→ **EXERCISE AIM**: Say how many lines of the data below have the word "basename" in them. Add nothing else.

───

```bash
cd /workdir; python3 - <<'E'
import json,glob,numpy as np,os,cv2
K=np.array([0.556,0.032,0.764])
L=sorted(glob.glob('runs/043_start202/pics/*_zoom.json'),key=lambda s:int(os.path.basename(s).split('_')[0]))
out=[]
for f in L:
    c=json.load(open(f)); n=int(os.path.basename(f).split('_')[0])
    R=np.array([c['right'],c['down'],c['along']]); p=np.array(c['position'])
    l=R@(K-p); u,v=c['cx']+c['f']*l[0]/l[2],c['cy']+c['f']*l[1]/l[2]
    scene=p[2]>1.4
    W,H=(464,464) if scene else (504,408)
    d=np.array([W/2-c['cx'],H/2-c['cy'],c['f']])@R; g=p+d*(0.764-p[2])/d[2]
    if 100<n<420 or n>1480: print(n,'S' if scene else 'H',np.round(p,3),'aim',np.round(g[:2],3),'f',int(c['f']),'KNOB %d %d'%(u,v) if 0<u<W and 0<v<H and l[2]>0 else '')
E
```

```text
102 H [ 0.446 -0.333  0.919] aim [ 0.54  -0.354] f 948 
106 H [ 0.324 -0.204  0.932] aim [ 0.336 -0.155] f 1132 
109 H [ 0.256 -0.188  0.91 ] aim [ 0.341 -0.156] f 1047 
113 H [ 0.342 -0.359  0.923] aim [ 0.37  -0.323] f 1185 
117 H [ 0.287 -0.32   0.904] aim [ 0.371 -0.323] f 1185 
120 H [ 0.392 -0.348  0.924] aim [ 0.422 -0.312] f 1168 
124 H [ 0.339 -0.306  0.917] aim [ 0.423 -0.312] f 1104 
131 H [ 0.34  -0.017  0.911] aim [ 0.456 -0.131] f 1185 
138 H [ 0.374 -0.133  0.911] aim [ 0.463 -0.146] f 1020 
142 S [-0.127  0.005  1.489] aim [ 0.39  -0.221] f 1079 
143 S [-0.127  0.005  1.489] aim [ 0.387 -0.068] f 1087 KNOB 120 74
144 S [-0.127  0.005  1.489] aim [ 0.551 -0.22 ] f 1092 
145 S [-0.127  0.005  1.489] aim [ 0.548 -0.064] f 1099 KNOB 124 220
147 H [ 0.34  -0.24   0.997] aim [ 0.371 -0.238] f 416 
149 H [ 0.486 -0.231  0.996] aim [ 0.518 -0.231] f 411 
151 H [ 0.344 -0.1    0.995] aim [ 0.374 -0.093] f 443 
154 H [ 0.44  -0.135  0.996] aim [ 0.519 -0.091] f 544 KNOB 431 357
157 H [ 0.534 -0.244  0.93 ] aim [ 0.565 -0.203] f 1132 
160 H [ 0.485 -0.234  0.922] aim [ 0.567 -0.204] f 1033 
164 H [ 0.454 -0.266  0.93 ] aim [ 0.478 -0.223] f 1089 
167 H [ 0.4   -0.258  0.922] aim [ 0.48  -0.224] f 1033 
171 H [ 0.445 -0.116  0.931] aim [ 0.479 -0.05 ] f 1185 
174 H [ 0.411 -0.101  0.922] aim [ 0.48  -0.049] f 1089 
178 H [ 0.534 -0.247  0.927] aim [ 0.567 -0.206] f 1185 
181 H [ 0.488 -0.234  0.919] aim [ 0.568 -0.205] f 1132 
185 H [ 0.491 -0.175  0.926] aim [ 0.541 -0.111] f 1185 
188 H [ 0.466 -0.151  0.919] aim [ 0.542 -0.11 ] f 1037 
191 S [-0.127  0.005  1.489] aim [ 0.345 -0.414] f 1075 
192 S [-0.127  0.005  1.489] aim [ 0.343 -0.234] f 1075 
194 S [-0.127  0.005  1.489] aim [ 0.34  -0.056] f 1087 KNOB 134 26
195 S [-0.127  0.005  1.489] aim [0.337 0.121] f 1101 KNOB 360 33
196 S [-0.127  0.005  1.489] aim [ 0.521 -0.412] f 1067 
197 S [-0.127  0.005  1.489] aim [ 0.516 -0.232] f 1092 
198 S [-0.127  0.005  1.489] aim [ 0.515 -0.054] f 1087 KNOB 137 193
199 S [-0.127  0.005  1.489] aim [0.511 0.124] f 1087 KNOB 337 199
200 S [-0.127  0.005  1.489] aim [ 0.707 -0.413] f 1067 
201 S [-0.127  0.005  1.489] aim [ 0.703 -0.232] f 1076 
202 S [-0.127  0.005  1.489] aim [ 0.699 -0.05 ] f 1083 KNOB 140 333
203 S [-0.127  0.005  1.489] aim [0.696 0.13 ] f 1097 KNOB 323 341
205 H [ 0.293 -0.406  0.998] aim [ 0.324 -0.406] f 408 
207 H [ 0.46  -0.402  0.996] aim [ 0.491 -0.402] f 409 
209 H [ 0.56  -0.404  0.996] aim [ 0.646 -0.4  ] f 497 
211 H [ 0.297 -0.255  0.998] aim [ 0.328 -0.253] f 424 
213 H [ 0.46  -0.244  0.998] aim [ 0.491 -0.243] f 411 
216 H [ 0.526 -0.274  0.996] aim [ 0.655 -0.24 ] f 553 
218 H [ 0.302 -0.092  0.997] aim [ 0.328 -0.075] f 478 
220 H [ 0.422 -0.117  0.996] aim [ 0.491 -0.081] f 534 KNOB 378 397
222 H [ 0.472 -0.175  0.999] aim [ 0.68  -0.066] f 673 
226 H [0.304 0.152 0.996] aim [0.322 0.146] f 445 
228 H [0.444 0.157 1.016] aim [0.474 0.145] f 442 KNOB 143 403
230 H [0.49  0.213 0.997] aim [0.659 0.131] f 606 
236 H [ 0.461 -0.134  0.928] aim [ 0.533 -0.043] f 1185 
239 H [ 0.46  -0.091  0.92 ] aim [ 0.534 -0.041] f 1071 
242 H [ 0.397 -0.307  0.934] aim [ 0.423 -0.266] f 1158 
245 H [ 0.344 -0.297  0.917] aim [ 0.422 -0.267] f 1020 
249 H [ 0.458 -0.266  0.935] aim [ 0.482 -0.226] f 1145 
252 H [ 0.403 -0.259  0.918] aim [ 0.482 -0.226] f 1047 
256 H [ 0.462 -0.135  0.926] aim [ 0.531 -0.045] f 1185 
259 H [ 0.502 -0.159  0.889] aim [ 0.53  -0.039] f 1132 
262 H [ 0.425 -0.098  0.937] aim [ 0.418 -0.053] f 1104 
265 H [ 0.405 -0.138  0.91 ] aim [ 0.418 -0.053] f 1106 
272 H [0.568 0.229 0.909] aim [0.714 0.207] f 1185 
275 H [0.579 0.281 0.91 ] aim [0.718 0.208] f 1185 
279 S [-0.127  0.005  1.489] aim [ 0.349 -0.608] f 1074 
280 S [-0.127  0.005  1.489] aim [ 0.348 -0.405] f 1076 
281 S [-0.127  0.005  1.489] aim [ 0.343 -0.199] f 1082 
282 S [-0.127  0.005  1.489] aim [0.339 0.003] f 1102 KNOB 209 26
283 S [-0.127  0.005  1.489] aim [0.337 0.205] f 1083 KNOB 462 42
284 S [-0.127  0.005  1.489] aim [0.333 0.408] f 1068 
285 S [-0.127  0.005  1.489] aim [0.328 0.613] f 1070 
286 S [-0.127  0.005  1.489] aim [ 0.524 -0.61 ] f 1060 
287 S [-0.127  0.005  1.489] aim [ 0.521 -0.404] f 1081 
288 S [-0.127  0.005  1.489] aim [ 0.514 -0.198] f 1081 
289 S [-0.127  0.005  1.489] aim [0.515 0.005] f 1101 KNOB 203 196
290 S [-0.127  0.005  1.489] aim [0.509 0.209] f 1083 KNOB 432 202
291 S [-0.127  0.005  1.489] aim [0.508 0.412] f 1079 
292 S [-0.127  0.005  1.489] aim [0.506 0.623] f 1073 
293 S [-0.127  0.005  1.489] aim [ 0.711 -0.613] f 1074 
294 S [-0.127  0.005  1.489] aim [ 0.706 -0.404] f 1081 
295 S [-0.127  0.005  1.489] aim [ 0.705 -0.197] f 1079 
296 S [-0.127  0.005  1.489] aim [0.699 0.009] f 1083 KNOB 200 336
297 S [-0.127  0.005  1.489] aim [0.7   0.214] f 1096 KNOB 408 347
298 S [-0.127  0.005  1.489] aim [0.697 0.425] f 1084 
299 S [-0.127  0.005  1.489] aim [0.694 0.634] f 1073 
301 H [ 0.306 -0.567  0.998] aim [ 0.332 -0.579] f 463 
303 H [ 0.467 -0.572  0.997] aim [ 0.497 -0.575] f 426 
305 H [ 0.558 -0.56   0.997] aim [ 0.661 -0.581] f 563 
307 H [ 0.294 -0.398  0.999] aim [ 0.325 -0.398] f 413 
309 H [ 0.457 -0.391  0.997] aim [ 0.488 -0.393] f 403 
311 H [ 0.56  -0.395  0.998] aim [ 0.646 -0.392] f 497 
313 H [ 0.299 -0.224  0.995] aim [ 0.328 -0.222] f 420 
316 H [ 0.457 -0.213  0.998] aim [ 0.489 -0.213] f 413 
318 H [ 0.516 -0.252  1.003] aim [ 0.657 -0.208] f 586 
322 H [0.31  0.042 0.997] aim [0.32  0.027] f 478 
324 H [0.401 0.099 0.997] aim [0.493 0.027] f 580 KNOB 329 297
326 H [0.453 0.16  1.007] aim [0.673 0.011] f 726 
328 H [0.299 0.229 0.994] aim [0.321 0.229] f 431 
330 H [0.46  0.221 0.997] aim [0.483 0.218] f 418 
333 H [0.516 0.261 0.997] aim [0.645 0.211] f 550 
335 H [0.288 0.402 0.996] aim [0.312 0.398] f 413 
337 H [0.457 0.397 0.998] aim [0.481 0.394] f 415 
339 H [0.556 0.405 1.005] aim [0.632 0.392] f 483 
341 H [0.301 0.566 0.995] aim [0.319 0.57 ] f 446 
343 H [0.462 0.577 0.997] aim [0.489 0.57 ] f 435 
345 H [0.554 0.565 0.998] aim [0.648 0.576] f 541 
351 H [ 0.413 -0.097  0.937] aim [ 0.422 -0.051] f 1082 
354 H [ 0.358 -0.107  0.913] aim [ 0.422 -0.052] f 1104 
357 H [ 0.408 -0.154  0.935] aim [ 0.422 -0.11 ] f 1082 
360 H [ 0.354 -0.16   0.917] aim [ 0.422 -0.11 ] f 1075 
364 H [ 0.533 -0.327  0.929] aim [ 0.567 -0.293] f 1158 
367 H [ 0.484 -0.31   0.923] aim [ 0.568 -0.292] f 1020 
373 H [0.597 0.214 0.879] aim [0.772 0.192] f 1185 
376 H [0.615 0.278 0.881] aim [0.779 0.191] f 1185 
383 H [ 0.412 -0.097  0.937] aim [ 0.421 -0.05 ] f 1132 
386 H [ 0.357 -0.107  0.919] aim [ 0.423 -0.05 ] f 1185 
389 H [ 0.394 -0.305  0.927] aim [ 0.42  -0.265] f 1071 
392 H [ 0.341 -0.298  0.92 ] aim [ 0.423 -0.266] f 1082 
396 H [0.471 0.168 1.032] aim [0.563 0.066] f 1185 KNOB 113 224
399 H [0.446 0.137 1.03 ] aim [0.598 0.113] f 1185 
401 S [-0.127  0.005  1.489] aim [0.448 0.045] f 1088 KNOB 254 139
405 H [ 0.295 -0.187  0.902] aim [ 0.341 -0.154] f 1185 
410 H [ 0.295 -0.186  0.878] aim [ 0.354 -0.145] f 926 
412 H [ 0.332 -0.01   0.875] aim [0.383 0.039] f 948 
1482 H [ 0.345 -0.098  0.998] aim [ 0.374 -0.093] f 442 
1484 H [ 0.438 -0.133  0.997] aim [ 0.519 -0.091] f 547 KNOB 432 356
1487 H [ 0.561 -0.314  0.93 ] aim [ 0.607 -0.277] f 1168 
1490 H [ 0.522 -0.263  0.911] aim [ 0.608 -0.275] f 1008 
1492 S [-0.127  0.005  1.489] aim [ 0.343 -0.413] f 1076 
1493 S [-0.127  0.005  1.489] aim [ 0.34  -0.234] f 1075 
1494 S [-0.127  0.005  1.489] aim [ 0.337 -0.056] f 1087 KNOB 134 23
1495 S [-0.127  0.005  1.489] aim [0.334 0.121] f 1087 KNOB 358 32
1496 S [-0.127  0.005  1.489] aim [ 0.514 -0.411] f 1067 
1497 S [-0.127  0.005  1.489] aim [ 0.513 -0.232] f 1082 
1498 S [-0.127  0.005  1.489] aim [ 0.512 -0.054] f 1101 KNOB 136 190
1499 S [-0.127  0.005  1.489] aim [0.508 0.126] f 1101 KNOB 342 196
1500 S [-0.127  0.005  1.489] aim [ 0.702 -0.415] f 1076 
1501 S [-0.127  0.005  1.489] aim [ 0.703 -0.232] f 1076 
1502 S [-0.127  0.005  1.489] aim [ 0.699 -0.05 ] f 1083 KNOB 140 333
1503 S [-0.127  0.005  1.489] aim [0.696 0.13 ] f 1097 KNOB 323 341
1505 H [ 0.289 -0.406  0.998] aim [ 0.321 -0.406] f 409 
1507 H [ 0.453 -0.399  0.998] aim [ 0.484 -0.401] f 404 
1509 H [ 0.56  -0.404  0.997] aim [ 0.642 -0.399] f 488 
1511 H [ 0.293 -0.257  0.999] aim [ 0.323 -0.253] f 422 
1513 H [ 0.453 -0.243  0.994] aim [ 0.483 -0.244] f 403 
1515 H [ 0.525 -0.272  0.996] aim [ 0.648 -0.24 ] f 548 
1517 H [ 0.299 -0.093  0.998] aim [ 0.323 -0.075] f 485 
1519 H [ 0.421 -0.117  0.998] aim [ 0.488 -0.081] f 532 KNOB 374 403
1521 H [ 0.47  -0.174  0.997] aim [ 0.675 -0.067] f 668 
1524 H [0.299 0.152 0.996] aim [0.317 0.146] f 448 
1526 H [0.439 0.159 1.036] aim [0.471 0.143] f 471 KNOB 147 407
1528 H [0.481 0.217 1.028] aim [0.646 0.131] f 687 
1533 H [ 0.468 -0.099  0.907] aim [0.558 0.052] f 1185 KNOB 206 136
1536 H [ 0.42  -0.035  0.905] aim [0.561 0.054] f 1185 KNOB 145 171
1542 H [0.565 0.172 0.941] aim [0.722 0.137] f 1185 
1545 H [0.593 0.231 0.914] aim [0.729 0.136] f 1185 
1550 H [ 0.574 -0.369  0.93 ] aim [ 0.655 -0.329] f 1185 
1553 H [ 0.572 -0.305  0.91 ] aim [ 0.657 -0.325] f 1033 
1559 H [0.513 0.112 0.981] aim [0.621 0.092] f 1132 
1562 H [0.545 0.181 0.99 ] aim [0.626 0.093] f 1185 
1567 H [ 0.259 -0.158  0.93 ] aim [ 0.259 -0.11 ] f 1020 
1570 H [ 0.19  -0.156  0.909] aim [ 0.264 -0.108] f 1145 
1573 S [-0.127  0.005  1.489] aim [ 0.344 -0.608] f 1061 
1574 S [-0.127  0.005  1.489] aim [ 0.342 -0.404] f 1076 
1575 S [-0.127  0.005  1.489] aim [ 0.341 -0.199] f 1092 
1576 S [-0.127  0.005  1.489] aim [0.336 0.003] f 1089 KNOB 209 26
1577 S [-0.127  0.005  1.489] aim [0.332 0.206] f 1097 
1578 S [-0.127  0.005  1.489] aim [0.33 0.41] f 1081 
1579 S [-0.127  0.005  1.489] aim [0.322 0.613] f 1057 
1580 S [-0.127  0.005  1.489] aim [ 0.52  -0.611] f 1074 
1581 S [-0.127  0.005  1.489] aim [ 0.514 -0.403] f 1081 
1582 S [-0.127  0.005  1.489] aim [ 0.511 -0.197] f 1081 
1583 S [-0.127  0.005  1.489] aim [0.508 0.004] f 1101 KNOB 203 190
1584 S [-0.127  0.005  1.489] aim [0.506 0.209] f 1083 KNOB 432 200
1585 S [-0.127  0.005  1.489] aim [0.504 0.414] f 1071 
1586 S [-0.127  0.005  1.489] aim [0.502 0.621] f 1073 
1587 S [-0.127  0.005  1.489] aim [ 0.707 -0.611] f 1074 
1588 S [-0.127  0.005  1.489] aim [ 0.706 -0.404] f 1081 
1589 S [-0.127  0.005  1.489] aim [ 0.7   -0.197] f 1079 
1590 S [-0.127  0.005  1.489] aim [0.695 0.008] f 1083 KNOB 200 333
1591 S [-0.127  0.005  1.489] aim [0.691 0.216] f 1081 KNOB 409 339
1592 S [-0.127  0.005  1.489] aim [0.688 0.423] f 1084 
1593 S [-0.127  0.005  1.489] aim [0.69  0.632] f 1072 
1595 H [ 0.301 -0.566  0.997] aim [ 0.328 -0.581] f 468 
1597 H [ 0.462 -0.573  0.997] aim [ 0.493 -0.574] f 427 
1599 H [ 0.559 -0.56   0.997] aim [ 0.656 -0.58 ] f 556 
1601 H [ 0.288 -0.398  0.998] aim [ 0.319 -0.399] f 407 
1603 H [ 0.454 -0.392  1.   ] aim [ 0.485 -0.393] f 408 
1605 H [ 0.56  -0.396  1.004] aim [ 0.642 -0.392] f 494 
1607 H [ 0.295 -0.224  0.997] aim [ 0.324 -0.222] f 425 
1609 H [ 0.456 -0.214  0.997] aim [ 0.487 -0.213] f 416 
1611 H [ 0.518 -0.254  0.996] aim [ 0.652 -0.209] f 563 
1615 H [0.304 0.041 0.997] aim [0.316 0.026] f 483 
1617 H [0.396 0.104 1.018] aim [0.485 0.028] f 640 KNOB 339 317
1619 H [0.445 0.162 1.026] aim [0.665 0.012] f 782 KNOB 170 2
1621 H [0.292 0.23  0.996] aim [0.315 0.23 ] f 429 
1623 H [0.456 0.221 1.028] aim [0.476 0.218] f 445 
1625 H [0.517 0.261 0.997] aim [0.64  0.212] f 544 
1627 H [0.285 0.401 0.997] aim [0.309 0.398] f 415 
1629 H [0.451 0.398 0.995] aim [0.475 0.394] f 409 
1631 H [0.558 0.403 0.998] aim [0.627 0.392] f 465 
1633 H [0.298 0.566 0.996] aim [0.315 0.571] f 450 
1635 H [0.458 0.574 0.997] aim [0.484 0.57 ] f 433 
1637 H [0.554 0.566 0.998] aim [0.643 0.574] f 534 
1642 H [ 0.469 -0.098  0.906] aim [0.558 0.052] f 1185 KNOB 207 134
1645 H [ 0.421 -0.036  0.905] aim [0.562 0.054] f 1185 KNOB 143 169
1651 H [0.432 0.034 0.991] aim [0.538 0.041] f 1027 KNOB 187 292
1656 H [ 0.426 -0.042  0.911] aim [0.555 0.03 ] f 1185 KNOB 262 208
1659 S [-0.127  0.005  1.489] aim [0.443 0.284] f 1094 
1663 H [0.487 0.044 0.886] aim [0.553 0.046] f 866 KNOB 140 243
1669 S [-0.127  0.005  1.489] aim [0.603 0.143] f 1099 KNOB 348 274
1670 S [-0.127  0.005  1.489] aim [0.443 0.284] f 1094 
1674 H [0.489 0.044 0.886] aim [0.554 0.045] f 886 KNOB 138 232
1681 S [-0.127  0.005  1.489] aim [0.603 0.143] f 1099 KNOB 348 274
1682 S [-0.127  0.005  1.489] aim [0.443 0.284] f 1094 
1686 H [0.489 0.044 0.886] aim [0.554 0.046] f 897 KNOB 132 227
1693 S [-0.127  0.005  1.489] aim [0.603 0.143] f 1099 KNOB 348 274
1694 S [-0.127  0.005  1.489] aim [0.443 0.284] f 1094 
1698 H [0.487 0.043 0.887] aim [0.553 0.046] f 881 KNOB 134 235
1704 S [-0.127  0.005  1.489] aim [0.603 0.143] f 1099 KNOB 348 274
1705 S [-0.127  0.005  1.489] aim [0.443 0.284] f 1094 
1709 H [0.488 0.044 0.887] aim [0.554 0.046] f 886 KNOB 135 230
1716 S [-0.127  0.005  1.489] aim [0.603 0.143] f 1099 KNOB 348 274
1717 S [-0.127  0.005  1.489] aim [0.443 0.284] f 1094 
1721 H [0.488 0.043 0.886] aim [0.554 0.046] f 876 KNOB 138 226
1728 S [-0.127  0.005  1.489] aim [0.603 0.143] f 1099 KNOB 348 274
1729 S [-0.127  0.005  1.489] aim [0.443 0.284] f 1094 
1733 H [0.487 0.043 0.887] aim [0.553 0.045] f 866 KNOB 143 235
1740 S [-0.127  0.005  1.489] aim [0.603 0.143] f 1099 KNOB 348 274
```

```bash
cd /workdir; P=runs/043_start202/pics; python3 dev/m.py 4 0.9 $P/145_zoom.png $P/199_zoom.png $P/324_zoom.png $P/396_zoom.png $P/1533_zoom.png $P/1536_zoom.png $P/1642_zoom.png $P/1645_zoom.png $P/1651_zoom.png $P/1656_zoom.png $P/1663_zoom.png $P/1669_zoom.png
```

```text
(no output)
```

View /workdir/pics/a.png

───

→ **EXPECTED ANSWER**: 2